The authors claimed 97% sensitivity and 2.6% missed fracture rate, although external validation suggested those numbers were a bit generous. The Plastic Surgery group from the University of Minnesota and Regions Hospital recently re-studied these criteria with a large number of patients, looking at accuracy as well as cost-savings.

They performed a retrospective review of 1000 patients (based on a power analysis) who had a facial CT and adequate documentation of the Wisconsin criteria in the chart. Here are the factoids in table form:

(click table for larger copy)

  • Periorbital ecchymosis was the most common criterion, which had the highest sensitivity of 70% (terrible)
  • The other criteria fared even worse from a sensitivity standpoint
  • But if you roll them all up together, the presence of any one of the five yielded a 90% sensitivity (true positives) and 52% specificity (true negatives)
  • The negative predictive value was 93% if none of the criteria were present, which means it’s a good tool for ruling out the need for a CT scan
  • The overall missed fracture rate was 2.8%, and only 0.12% for ones that required operation
  • Cost savings by limiting CT to patients who met the criteria was over $300K in 2014

Bottom line: What to do? It’s clear that using the absence of any of the Wisconsin criteria to avoid a facial CT scan is helpful. This makes sense, because 4 of the 5 criteria are findings on facial exam. But it also means that a lot of scans will still get done for low sensitivity criteria. 

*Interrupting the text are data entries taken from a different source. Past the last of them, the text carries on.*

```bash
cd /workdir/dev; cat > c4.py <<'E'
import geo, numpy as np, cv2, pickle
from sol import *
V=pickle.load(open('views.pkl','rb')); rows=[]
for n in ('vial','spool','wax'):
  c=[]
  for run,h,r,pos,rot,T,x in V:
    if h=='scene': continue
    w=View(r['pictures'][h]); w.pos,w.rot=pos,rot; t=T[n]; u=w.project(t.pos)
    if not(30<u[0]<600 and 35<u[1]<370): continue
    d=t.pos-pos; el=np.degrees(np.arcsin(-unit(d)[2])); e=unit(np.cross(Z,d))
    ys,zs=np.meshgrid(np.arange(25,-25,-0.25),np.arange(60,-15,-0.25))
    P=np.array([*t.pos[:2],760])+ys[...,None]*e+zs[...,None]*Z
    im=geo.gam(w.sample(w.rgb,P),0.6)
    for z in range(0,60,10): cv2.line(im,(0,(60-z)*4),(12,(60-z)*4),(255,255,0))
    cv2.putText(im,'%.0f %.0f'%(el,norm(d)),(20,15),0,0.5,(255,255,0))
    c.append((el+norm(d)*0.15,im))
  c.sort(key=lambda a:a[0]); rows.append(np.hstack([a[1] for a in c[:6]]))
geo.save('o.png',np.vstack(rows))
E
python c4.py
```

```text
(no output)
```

How about this? Since nearly all of these patients will have head and cervical CT scans, review the head scan first for facial fractures. Single, non-displaced fractures are nearly always nonoperative in nature. If patterns of fractures are present, or there are significant displacements, a dedicated facial scan will be very helpful in determining operative management.

But remember, the head CT does not include the mandible. A good physical exam and occlusion check is mandatory, and any suspicion of injury should prompt a full scan of the face.

Thanks to Chris Stewart, the lead author on this study for sending it to me for review.

Rreference: Validation of the “Wisconsin criteria” for obtaining dedicated facial imaging and its financial impact at a Level I trauma center. Craniomaxillofacial Trauma & Recon 13(1):4-8, 2020.